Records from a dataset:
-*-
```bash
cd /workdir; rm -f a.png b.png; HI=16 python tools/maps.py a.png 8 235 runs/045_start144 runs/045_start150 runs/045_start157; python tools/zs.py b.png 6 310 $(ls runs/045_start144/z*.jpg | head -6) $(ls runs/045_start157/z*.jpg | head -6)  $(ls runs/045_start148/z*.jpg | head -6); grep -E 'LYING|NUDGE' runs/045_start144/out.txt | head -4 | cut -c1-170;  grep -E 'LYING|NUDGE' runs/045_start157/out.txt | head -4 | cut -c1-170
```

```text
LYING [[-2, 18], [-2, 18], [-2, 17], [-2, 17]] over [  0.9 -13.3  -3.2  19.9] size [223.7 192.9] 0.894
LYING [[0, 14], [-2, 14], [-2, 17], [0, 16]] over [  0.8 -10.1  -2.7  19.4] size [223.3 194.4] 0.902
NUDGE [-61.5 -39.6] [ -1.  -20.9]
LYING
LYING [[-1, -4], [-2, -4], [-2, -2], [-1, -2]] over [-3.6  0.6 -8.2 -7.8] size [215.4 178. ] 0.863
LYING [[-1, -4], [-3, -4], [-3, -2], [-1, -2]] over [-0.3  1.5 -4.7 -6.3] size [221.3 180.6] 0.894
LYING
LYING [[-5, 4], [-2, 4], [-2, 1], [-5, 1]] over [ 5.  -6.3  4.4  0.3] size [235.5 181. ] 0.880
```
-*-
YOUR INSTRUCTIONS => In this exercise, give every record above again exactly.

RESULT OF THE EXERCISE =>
```bash
cd /workdir; rm -f a.png b.png; HI=16 python tools/maps.py a.png 8 235 runs/045_start144 runs/045_start150 runs/045_start157; python tools/zs.py b.png 6 310 $(ls runs/045_start144/z*.jpg | head -6) $(ls runs/045_start157/z*.jpg | head -6)  $(ls runs/045_start148/z*.jpg | head -6); grep -E 'LYING|NUDGE' runs/045_start144/out.txt | head -4 | cut -c1-170;  grep -E 'LYING|NUDGE' runs/045_start157/out.txt | head -4 | cut -c1-170
```

```text
LYING [[-2, 18], [-2, 18], [-2, 17], [-2, 17]] over [  0.9 -13.3  -3.2  19.9] size [223.7 192.9] 0.894
LYING [[0, 14], [-2, 14], [-2, 17], [0, 16]] over [  0.8 -10.1  -2.7  19.4] size [223.3 194.4] 0.902
NUDGE [-61.5 -39.6] [ -1.  -20.9]
LYING
LYING [[-1, -4], [-2, -4], [-2, -2], [-1, -2]] over [-3.6  0.6 -8.2 -7.8] size [215.4 178. ] 0.863
LYING [[-1, -4], [-3, -4], [-3, -2], [-1, -2]] over [-0.3  1.5 -4.7 -6.3] size [221.3 180.6] 0.894
LYING
LYING [[-5, 4], [-2, 4], [-2, 1], [-5, 1]] over [ 5.  -6.3  4.4  0.3] size [235.5 181. ] 0.880
```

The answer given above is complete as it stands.